It was not only the pretense of toughness that protected Finn against ridicule or violence, it was his association with Herman. They were not really friends, they had nothing in common, they rarely even spoke; still, Herman made it clear that Finn was not to be bothered, and Finn repaid his debt with the cigarettes his mother now sent him, or with the racing magazines and comic books he was able to buy on rare trips into Albany to the dentist’s office. Herman and Finn did not work side by side in the machine shop; there they ignored one another, they were acquaintances who nodded a greeting and sometimes sneaked out for a shared cigarette. It was after work, in the evenings, that Finn would find his way to Herman’s dormitory room. There Finn would sit, with Herman, and sometimes with David as well, as if Finn could gain a strength that could only be found in Herman’s room.
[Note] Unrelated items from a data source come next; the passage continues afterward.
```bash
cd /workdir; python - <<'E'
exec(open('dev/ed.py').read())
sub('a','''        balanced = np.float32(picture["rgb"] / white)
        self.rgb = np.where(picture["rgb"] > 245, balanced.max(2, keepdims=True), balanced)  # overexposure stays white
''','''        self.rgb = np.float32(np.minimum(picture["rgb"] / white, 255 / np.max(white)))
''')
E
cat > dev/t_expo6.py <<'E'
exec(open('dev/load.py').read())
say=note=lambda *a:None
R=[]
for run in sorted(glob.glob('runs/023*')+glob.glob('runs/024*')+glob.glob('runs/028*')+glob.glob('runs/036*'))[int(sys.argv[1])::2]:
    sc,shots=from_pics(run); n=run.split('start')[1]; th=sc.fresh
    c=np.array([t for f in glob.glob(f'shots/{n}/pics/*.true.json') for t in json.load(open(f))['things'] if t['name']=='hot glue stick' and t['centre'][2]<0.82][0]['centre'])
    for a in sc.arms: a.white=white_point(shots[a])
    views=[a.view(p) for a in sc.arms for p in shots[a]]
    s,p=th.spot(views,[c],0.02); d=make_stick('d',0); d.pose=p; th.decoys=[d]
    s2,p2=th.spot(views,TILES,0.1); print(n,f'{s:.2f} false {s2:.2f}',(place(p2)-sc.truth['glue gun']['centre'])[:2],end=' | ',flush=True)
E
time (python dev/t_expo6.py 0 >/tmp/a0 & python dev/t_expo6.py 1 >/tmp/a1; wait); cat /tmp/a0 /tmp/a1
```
One evening, as Finn and Herman leafed through magazines, Herman watched Finn carefully.
“You’re not close to anyone, are you?” Herman said.
Finn looked up from his magazine, surprised. “I’m doing all right,” he shrugged. But in truth he was feeling worse and worse every day.
“How can you take it?” Herman shook his head. “It’s one thing to act tough, and it’s another thing to be so tough inside,” Herman said as David walked into the room and began to complain about his job in the kitchen.
Finn could not stand his aloneness, and in spite of himself he had grown close to someone, and that someone was Herman. Finn passed algebra and eleventh-grade English, in the machine shop he learned how to use a drill and a hammer, but the only time he felt real was in Herman’s room. There, he was himself. And Finn himself did not even know how important Herman was to him until Herman started avoiding him.
It began with Herman’s decision to ask for a transfer from the machine shop to the kitchen. Soon after, Herman chose a different table to sit at in the dining room. Then after several evenings of feeble excuses why Finn could not visit his room, Herman finally took to walking out on Finn; he would leave his own room without saying a word. Now Finn could no longer pretend to be invisible, he could not levitate above the Stockley School; he found himself thinking about Herman, not occasionally, but all the time, as if Finn had become possessed. The evenings were long, and Finn spent his time wondering what he might have done to turn Herman away from him. On a Friday night, in the recreation room, Herman walked away from a card game when Finn sat down. This time Finn followed Herman out into the hallway; this time he stood his ground.
“Tell me what I did,” Finn said.
“Did?” Herman said. “You didn’t do anything.”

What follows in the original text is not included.